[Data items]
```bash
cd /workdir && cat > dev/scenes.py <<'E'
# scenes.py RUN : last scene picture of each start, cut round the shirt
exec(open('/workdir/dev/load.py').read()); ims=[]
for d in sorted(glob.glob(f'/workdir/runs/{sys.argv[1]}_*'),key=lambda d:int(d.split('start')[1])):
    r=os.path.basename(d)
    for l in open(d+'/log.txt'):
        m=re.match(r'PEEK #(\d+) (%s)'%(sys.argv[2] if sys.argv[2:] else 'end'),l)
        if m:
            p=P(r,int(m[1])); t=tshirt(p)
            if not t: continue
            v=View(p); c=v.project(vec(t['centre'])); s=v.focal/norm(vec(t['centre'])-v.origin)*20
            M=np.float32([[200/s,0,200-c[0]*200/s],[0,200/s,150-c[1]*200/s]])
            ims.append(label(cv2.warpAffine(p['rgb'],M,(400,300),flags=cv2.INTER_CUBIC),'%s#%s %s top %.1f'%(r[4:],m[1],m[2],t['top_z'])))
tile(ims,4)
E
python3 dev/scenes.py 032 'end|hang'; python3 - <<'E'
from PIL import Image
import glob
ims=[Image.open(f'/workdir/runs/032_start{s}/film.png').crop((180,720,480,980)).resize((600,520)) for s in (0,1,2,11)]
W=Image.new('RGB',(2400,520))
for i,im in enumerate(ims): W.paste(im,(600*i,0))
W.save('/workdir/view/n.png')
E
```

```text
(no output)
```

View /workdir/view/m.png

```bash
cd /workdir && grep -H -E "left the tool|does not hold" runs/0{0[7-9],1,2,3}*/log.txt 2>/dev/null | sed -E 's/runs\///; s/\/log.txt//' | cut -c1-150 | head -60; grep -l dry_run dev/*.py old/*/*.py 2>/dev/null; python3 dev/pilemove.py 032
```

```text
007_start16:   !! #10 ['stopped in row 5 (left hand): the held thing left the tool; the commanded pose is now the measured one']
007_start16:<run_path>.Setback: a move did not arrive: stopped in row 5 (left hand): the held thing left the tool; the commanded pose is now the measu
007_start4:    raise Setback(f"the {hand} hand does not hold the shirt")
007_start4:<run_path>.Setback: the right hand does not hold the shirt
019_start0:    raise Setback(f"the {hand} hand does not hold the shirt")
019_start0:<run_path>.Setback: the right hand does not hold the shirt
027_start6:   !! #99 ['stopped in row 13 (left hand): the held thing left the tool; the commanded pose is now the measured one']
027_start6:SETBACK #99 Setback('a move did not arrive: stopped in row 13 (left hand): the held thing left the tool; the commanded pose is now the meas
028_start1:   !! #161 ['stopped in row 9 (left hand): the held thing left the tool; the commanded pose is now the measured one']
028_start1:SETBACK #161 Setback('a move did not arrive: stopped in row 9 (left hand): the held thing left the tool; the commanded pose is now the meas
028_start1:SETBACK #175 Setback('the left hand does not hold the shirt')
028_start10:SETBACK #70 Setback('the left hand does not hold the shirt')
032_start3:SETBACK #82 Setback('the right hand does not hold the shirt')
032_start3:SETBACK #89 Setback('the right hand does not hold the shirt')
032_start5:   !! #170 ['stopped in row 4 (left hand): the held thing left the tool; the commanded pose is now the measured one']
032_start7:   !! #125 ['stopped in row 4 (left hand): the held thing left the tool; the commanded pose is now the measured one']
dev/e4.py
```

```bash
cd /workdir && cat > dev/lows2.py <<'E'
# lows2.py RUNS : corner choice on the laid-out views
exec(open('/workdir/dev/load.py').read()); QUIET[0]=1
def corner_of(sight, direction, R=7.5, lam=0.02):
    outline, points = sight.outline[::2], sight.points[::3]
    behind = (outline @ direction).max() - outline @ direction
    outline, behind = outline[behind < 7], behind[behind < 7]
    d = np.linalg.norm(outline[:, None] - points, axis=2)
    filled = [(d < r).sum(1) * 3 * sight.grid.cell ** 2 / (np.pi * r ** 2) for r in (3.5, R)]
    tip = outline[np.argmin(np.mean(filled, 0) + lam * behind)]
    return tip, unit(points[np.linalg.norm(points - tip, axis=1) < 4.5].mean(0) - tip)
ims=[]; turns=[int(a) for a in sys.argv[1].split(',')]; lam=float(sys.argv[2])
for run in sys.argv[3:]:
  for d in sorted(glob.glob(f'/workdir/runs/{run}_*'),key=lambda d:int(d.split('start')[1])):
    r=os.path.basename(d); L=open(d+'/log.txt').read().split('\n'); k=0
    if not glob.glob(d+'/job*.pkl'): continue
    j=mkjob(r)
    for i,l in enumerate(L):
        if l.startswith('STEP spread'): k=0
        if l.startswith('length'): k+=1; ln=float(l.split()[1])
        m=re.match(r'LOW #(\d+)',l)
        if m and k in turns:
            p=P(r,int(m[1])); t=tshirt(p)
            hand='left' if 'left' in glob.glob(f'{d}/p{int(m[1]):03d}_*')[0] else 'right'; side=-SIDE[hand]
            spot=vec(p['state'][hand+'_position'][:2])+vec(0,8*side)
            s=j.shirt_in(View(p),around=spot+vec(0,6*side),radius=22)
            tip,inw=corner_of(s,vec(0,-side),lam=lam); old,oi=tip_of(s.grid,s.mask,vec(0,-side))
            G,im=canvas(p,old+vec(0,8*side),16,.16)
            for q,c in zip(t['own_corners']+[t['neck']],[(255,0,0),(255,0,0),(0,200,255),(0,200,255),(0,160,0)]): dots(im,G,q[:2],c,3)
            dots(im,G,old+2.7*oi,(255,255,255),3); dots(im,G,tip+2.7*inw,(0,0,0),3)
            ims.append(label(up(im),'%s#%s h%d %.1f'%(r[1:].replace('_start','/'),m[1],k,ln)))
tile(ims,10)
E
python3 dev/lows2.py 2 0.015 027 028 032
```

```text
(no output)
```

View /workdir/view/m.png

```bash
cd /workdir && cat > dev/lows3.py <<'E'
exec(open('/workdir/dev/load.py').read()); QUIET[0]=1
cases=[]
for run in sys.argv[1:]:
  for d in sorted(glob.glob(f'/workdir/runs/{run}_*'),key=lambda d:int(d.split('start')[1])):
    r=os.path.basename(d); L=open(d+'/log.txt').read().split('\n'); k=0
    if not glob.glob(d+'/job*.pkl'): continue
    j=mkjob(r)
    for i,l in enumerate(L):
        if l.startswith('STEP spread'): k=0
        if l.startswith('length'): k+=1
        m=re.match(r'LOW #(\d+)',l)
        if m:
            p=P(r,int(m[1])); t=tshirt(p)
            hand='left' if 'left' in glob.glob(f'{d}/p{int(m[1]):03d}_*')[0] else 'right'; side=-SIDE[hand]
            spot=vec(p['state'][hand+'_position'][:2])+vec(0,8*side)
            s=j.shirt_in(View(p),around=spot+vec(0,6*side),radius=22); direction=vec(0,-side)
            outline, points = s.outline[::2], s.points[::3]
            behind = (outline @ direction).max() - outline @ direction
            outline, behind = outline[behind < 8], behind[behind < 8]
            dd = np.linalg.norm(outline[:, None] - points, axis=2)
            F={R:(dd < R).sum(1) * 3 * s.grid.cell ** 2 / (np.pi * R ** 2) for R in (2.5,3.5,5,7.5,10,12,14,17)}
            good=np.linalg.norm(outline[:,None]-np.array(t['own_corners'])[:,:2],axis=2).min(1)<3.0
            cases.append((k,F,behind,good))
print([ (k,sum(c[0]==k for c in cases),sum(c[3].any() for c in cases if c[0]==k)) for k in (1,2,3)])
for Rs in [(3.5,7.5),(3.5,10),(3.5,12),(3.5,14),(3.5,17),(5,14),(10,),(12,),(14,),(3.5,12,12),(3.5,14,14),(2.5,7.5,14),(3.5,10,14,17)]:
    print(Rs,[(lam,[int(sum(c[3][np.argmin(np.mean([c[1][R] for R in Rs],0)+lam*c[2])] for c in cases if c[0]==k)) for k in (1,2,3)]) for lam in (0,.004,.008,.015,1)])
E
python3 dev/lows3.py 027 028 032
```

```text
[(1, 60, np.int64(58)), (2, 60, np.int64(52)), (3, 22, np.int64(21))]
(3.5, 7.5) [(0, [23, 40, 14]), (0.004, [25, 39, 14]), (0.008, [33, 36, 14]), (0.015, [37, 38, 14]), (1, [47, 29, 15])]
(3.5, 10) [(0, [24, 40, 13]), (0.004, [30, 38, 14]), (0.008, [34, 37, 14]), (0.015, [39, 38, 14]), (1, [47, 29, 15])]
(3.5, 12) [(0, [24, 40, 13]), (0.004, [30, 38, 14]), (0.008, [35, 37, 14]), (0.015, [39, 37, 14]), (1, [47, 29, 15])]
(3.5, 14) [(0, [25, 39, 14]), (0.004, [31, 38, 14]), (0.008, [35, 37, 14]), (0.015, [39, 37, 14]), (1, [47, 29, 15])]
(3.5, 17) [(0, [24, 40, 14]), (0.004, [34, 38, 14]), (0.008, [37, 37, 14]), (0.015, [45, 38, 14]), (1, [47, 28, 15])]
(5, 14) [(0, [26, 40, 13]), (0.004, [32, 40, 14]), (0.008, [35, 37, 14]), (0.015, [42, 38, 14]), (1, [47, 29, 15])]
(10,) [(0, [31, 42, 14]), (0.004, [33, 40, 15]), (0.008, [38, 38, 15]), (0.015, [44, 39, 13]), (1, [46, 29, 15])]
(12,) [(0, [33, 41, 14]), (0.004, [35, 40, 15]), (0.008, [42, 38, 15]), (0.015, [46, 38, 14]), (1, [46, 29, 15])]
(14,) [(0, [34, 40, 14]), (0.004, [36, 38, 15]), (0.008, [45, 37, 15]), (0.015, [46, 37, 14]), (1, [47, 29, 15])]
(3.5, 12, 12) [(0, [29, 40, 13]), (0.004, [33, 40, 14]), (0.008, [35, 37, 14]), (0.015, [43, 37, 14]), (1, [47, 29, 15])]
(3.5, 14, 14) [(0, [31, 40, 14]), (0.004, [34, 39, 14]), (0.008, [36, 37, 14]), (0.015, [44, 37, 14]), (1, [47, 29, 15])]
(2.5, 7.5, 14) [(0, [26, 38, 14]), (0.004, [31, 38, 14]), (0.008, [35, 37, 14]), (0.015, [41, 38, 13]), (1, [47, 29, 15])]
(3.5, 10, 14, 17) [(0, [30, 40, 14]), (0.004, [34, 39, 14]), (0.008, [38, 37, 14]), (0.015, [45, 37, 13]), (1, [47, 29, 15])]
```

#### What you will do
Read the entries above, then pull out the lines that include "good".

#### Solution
            good=np.linalg.norm(outline[:,None]-np.array(t['own_corners'])[:,:2],axis=2).min(1)<3.0
            cases.append((k,F,behind,good))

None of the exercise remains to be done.